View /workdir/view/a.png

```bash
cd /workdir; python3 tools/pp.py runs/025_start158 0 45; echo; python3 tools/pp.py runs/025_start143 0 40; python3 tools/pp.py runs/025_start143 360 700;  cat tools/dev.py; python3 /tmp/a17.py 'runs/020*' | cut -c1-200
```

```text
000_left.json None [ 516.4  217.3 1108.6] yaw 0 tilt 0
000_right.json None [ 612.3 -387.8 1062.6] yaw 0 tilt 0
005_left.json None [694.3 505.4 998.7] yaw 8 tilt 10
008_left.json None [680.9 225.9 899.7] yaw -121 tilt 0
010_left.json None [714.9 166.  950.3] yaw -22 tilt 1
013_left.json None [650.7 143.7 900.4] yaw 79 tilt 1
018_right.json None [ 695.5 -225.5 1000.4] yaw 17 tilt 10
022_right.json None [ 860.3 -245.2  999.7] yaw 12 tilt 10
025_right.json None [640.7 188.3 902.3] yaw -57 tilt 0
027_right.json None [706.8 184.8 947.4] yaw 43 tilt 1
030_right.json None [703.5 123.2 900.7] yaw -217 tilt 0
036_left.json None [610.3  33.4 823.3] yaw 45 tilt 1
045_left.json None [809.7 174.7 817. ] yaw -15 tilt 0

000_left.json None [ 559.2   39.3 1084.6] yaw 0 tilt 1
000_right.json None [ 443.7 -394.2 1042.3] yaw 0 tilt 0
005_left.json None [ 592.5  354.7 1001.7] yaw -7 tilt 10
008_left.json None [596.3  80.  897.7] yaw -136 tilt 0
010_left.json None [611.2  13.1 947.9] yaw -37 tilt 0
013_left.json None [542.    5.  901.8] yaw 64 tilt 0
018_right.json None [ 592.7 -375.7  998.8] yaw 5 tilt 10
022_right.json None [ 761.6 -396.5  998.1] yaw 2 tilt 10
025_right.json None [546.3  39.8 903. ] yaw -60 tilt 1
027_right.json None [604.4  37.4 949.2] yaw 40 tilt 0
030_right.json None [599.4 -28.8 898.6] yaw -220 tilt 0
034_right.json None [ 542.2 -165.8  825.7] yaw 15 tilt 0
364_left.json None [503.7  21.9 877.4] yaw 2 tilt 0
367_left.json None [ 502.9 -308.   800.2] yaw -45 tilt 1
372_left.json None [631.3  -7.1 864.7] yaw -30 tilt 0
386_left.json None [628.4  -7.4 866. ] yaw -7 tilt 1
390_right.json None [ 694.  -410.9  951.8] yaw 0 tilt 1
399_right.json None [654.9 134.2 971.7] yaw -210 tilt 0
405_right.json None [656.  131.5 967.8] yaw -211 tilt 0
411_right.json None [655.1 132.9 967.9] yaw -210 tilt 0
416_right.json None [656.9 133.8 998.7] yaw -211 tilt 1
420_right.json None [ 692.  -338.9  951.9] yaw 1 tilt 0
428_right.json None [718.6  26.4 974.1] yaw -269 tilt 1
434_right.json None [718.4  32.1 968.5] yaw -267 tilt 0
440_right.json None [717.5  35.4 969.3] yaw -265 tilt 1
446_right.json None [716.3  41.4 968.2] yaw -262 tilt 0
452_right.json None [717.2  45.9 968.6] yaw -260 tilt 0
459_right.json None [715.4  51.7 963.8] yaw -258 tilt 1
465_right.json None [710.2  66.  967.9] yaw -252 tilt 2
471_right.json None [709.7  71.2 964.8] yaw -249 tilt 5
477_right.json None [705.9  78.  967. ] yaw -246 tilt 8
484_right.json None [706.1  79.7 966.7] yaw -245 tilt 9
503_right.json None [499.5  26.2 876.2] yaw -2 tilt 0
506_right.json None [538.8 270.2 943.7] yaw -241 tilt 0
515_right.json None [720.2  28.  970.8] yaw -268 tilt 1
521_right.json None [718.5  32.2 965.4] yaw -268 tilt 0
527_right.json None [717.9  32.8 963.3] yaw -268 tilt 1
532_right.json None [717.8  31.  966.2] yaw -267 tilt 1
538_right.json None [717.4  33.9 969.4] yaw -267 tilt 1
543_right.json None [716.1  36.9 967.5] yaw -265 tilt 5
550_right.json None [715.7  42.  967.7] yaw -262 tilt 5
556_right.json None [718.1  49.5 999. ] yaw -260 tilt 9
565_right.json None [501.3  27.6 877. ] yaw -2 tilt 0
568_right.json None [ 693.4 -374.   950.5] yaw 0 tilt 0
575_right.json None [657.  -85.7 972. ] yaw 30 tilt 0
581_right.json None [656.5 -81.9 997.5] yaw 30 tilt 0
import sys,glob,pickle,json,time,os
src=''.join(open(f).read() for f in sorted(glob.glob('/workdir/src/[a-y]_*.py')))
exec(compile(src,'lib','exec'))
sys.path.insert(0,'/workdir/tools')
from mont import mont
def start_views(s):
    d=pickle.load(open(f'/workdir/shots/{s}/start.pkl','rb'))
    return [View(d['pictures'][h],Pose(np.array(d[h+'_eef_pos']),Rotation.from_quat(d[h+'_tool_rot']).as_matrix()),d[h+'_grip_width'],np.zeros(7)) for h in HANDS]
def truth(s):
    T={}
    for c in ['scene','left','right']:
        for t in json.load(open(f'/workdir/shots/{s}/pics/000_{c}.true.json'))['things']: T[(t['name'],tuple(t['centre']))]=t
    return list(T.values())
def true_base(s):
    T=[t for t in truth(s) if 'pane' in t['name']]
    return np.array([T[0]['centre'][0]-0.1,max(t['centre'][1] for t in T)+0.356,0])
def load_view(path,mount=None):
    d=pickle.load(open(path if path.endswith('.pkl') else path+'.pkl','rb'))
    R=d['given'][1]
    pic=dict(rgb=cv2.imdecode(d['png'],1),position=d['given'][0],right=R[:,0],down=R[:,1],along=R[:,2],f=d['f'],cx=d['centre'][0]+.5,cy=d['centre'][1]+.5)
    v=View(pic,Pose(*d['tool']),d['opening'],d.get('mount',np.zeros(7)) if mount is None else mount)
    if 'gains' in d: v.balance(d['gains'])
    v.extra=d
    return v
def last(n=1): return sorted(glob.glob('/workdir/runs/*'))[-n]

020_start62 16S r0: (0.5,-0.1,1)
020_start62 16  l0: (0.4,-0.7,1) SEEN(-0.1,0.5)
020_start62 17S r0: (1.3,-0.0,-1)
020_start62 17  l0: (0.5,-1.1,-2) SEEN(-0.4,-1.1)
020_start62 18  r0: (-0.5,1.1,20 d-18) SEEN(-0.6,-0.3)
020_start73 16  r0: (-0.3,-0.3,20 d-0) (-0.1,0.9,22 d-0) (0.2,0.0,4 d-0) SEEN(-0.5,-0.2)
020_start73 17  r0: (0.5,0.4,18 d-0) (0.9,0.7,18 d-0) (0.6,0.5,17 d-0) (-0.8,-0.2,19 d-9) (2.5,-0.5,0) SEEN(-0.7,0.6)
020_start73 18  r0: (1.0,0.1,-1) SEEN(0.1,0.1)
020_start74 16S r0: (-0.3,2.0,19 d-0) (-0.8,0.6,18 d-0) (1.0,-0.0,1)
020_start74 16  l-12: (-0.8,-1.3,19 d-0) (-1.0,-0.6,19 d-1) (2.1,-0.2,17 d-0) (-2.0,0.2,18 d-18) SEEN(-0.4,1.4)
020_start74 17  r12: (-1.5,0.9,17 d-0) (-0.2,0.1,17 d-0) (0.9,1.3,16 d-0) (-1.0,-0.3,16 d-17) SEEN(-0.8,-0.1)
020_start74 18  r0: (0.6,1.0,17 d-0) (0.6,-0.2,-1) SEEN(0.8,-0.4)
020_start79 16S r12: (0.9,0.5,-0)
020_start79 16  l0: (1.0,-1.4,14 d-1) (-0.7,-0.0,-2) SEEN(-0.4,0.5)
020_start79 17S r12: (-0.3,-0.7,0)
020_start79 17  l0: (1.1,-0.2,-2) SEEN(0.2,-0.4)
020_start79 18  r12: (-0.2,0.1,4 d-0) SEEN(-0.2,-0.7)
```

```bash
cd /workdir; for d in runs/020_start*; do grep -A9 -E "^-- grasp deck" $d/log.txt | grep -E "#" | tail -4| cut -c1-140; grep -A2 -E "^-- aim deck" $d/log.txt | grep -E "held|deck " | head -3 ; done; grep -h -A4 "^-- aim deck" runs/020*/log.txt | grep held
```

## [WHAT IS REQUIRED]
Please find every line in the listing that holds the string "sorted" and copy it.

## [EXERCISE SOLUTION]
src=''.join(open(f).read() for f in sorted(glob.glob('/workdir/src/[a-y]_*.py')))
def last(n=1): return sorted(glob.glob('/workdir/runs/*'))[-n]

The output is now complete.